By 10:30 p.m., the number of protesters that had grown to about 150 had thinned considerably, but a group of about 20 activists remained, linking arms as they faced a line of riot and bicycle-mounted police and chanted “We will not be moved.”
Then at around 11:10, after numerous warnings by police that arrests were imminent, officers began forcefully pushing back the line of activists with their shields before releasing tear gas.
As protesters and journalists alike were stampeded through the campus by shouting police officers, several fiery flash bangs exploded.
“It’s insane, we were negotiating,” said a winded Wesam Cooley, who’d been trying to defuse the situation with police.

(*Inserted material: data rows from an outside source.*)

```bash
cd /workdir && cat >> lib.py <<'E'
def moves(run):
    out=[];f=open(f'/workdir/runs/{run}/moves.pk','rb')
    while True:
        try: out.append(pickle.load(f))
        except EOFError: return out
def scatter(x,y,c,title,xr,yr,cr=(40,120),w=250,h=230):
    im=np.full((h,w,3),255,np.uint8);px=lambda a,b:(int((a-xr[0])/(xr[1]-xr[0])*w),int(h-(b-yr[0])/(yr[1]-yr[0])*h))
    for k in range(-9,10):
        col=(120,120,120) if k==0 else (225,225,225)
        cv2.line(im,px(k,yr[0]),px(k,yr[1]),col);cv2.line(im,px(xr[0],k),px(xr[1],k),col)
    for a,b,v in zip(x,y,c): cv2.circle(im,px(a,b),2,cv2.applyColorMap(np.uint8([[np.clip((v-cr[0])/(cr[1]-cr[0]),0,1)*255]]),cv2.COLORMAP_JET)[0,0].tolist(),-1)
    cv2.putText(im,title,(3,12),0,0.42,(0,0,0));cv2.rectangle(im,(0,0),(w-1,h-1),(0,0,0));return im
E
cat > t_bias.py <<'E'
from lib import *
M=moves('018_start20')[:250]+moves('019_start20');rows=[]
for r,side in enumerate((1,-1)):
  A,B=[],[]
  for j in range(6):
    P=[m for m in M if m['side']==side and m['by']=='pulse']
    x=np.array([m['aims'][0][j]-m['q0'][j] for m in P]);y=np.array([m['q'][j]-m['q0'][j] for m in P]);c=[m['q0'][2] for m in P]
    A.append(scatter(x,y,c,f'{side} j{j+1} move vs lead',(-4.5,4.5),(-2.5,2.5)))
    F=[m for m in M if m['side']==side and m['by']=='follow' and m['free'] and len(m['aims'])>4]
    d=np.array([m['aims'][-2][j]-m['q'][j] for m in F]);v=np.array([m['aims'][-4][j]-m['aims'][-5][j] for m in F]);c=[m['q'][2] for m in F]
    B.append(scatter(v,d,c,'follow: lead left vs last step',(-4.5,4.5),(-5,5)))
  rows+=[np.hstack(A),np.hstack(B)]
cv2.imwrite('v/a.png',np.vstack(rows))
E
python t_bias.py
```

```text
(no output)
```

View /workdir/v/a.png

“A flash bang exploded under my feet.”
Cooley said it appeared several of the protesters were arrested, including one man in a gas mask standing behind a sign reading “All Eyes on Rafah.”
Many of the protesters blamed U of C administrators for the show of force.
“They are also complicit in this, they are a wing of the state,” said Deigo Loboguerroro.
The activists were stunned by the swiftness of the police action, insisting other encampments on Canadian and U.S. campuses had been allowed to remain far longer.
In a news release issued shortly after the standoff ended, police said their use of weapons was prompted by items thrown at them.
On the Edmonton campus, there was no visible security staff from the University of Alberta and no police Friday morning,
School administrators warned protesters that while they respect free speech, they are trespassing,
“It’s day-by-day, waiting and seeing how the university chooses to respond,” said David Kahane, one of the protest organizers and a professor on campus.
“For the moment, I think wisely, they have simply let this peaceful encampment for justice be.”
There were multiple handmade signs and slogans: Our Tuition Funds Genocide; Silence is Violence; Welcome to the People’s University for Palestine; and From Edmonton to Gaza Globalize the intefadeh.
Clutches of summer-school students shouldering backpacks walked by, with a few breaking stride to see what was going on.
Kahane, who teaches political science, said they want answers on whether Israel — and through it the Israeli military — benefits financially through university investments. If the university is investing, those investments must stop, he said.
He said students are inspired by time-honoured protest methods and that campus protests and calls for divestment helped end the racist apartheid system in South Africa.
IT’S INSANE ... A FLASH BANG EXPLODED UNDER MY FEET.